4./ 5. Step: Next, add the spices and cook for another minute until fragrant.
6. Step: Place the onion mixture into a food processor or high speed blender along with the coconut milk, the canned diced tomatoes, and the cashews.
7. Step: Process until smooth.
8. Step: Pour the sauce into a pan and heat on medium heat.
9. Step: Drain the cooked vegetables.
10. Step: Add the vegetables to the sauce and stir well.
11. Step: Sprinkle with freshly chopped cilantro and red pepper flakes and serve over rice or with naan bread. Enjoy!
Recipe Notes
- Don’t leave out any of the spices. They’re necessary for the perfect flavor!
- If you want a lighter version of this dish, you could replace the coconut milk with plant-based coconut yogurt. Just make sure it’s unsweetened.

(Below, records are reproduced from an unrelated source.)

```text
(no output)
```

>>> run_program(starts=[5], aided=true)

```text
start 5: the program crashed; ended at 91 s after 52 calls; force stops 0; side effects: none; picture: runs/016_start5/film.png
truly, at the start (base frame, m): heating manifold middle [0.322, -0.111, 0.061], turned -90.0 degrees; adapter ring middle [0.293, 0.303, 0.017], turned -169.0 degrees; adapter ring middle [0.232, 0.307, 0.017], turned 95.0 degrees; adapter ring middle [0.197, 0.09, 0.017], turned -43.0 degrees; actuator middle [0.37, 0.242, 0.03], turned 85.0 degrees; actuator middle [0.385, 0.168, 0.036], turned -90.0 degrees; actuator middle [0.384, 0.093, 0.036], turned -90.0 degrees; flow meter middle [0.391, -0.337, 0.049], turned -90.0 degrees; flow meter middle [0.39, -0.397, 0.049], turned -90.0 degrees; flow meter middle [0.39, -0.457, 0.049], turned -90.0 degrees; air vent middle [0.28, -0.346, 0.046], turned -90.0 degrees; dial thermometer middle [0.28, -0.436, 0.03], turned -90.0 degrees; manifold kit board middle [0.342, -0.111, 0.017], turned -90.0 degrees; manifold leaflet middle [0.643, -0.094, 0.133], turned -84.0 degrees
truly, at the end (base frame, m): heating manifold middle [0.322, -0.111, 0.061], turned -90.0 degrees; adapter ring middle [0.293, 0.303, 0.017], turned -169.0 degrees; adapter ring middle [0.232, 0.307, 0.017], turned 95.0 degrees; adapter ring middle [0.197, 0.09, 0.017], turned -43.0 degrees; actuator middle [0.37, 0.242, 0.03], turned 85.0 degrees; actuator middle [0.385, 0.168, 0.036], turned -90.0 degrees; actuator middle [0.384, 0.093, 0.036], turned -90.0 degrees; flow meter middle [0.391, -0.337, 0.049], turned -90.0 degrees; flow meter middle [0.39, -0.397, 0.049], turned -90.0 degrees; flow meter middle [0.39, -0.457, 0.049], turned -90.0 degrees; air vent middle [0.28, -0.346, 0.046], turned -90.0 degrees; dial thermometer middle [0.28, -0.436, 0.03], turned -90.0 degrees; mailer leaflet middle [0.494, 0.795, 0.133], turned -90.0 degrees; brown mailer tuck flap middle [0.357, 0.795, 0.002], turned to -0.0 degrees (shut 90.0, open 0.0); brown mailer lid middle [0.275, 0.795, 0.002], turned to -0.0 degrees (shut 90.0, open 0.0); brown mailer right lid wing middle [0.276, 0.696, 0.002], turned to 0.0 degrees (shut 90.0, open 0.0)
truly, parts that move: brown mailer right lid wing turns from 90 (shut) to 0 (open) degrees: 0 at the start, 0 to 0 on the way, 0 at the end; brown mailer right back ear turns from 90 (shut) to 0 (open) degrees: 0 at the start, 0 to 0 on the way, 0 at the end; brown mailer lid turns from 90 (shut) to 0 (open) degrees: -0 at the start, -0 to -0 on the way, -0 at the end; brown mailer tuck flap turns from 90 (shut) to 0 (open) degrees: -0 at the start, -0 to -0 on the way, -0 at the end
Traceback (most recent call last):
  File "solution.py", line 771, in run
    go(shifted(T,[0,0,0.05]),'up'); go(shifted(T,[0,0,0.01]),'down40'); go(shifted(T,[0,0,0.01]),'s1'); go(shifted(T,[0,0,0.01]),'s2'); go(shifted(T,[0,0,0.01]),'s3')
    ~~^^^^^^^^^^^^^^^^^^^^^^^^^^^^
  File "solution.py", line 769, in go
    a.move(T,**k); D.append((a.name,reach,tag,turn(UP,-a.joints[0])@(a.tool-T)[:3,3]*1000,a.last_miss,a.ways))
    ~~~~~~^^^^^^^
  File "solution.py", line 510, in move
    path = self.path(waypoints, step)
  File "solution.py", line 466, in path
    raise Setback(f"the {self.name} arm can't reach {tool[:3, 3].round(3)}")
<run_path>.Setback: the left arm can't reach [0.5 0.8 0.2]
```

- Feel free to switch up the vegetables. Sweet potatoes and broccoli are also great in this vegetable korma! Or you could use chickpeas instead of peas.
FAQs
How Long Does This Recipe Last?
Stored in an airtight container in the fridge, leftovers will keep up to 4 days. Rewarm them in a small pot on the stovetop or in the microwave.
Can I Freeze This Recipe?
Yes, you can easily double the recipe and freeze it for later. It freezes really well. Just make sure it has cooled completely before freezing it.
Either freeze it in freezer-friendly containers or in ziplock bags. You can freeze it for up to 3 months.
Related Recipes
- Vegan Butter Chicken
- Vegetable Biryani
- Vegetable Curry with Sweet Potato and Spinach
- Vegan Chickpea Curry
- Tofu Stir-Fry
- Easy Naan Bread Recipe
I Love to Hear From You!
I hope you like this vegetable korma as much as we do around here.
If you give them a try, I’d love to know what you think about it. Just leave me a comment and a star rating below. Your comments really make my day!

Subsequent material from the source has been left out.